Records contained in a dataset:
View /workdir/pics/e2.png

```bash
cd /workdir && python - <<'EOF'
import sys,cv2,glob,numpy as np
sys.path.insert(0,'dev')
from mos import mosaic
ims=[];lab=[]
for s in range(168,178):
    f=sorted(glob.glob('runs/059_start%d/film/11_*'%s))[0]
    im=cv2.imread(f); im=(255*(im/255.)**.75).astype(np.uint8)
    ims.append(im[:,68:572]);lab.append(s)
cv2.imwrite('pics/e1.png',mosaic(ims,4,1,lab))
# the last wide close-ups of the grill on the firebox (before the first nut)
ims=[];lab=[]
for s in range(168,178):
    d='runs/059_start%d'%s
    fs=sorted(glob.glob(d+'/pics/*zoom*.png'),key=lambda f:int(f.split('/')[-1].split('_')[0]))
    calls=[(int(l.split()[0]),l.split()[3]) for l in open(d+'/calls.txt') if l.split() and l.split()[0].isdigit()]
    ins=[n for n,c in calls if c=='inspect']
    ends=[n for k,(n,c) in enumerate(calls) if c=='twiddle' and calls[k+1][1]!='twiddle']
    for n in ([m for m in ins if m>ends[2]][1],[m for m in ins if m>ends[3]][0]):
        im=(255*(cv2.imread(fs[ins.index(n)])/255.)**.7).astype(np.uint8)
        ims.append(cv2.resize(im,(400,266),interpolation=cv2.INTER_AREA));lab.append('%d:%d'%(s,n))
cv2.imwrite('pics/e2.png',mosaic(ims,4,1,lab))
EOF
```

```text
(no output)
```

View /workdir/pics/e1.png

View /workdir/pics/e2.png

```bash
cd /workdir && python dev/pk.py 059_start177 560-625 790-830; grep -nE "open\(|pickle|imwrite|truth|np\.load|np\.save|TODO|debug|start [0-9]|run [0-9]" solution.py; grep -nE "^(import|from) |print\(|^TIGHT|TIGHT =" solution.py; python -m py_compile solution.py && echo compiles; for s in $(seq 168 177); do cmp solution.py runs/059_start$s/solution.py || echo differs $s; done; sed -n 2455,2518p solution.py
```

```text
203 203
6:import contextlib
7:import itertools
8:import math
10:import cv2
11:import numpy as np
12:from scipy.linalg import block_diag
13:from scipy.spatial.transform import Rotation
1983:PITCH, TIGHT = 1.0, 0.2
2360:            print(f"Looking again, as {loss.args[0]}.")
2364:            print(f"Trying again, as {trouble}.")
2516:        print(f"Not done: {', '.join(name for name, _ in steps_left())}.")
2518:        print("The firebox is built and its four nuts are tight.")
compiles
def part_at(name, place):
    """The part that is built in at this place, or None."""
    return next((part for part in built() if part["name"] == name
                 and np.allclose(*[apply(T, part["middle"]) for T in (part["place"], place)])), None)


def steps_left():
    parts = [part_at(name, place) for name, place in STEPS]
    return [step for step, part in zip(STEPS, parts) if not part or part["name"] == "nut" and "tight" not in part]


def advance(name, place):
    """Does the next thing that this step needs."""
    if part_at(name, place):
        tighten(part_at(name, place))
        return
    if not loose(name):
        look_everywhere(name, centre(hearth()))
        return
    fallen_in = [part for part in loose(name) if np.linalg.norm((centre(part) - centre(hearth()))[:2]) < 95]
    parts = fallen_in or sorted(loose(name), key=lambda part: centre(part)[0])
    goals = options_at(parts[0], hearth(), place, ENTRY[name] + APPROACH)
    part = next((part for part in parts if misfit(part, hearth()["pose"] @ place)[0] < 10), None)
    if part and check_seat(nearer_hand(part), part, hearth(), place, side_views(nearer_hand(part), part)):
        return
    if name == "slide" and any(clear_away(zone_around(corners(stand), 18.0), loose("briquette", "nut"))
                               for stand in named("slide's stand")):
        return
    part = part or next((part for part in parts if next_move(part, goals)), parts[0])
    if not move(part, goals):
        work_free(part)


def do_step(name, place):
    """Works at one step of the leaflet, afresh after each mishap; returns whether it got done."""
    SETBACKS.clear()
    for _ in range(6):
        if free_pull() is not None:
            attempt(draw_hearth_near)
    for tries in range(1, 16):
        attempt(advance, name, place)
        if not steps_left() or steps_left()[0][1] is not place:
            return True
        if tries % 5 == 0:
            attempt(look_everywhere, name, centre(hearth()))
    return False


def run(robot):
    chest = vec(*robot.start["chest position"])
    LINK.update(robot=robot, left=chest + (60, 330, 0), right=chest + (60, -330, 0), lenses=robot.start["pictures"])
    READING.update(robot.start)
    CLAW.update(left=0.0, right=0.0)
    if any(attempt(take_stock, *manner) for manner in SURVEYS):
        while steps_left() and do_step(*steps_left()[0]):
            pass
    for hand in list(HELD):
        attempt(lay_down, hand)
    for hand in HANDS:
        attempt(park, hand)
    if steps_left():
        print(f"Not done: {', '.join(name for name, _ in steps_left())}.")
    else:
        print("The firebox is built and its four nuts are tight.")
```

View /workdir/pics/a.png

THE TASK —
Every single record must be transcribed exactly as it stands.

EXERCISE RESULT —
View /workdir/pics/e2.png

```bash
cd /workdir && python - <<'EOF'
import sys,cv2,glob,numpy as np
sys.path.insert(0,'dev')
from mos import mosaic
ims=[];lab=[]
for s in range(168,178):
    f=sorted(glob.glob('runs/059_start%d/film/11_*'%s))[0]
    im=cv2.imread(f); im=(255*(im/255.)**.75).astype(np.uint8)
    ims.append(im[:,68:572]);lab.append(s)
cv2.imwrite('pics/e1.png',mosaic(ims,4,1,lab))
# the last wide close-ups of the grill on the firebox (before the first nut)
ims=[];lab=[]
for s in range(168,178):
    d='runs/059_start%d'%s
    fs=sorted(glob.glob(d+'/pics/*zoom*.png'),key=lambda f:int(f.split('/')[-1].split('_')[0]))
    calls=[(int(l.split()[0]),l.split()[3]) for l in open(d+'/calls.txt') if l.split() and l.split()[0].isdigit()]
    ins=[n for n,c in calls if c=='inspect']
    ends=[n for k,(n,c) in enumerate(calls) if c=='twiddle' and calls[k+1][1]!='twiddle']
    for n in ([m for m in ins if m>ends[2]][1],[m for m in ins if m>ends[3]][0]):
        im=(255*(cv2.imread(fs[ins.index(n)])/255.)**.7).astype(np.uint8)
        ims.append(cv2.resize(im,(400,266),interpolation=cv2.INTER_AREA));lab.append('%d:%d'%(s,n))
cv2.imwrite('pics/e2.png',mosaic(ims,4,1,lab))
EOF
```

```text
(no output)
```

View /workdir/pics/e1.png

View /workdir/pics/e2.png

```bash
cd /workdir && python dev/pk.py 059_start177 560-625 790-830; grep -nE "open\(|pickle|imwrite|truth|np\.load|np\.save|TODO|debug|start [0-9]|run [0-9]" solution.py; grep -nE "^(import|from) |print\(|^TIGHT|TIGHT =" solution.py; python -m py_compile solution.py && echo compiles; for s in $(seq 168 177); do cmp solution.py runs/059_start$s/solution.py || echo differs $s; done; sed -n 2455,2518p solution.py
```

```text
203 203
6:import contextlib
7:import itertools
8:import math
10:import cv2
11:import numpy as np
12:from scipy.linalg import block_diag
13:from scipy.spatial.transform import Rotation
1983:PITCH, TIGHT = 1.0, 0.2
2360:            print(f"Looking again, as {loss.args[0]}.")
2364:            print(f"Trying again, as {trouble}.")
2516:        print(f"Not done: {', '.join(name for name, _ in steps_left())}.")
2518:        print("The firebox is built and its four nuts are tight.")
compiles
def part_at(name, place):
    """The part that is built in at this place, or None."""
    return next((part for part in built() if part["name"] == name
                 and np.allclose(*[apply(T, part["middle"]) for T in (part["place"], place)])), None)


def steps_left():
    parts = [part_at(name, place) for name, place in STEPS]
    return [step for step, part in zip(STEPS, parts) if not part or part["name"] == "nut" and "tight" not in part]


def advance(name, place):
    """Does the next thing that this step needs."""
    if part_at(name, place):
        tighten(part_at(name, place))
        return
    if not loose(name):
        look_everywhere(name, centre(hearth()))
        return
    fallen_in = [part for part in loose(name) if np.linalg.norm((centre(part) - centre(hearth()))[:2]) < 95]
    parts = fallen_in or sorted(loose(name), key=lambda part: centre(part)[0])
    goals = options_at(parts[0], hearth(), place, ENTRY[name] + APPROACH)
    part = next((part for part in parts if misfit(part, hearth()["pose"] @ place)[0] < 10), None)
    if part and check_seat(nearer_hand(part), part, hearth(), place, side_views(nearer_hand(part), part)):
        return
    if name == "slide" and any(clear_away(zone_around(corners(stand), 18.0), loose("briquette", "nut"))
                               for stand in named("slide's stand")):
        return
    part = part or next((part for part in parts if next_move(part, goals)), parts[0])
    if not move(part, goals):
        work_free(part)


def do_step(name, place):
    """Works at one step of the leaflet, afresh after each mishap; returns whether it got done."""
    SETBACKS.clear()
    for _ in range(6):
        if free_pull() is not None:
            attempt(draw_hearth_near)
    for tries in range(1, 16):
        attempt(advance, name, place)
        if not steps_left() or steps_left()[0][1] is not place:
            return True
        if tries % 5 == 0:
            attempt(look_everywhere, name, centre(hearth()))
    return False


def run(robot):
    chest = vec(*robot.start["chest position"])
    LINK.update(robot=robot, left=chest + (60, 330, 0), right=chest + (60, -330, 0), lenses=robot.start["pictures"])
    READING.update(robot.start)
    CLAW.update(left=0.0, right=0.0)
    if any(attempt(take_stock, *manner) for manner in SURVEYS):
        while steps_left() and do_step(*steps_left()[0]):
            pass
    for hand in list(HELD):
        attempt(lay_down, hand)
    for hand in HANDS:
        attempt(park, hand)
    if steps_left():
        print(f"Not done: {', '.join(name for name, _ in steps_left())}.")
    else:
        print("The firebox is built and its four nuts are tight.")
```

View /workdir/pics/a.png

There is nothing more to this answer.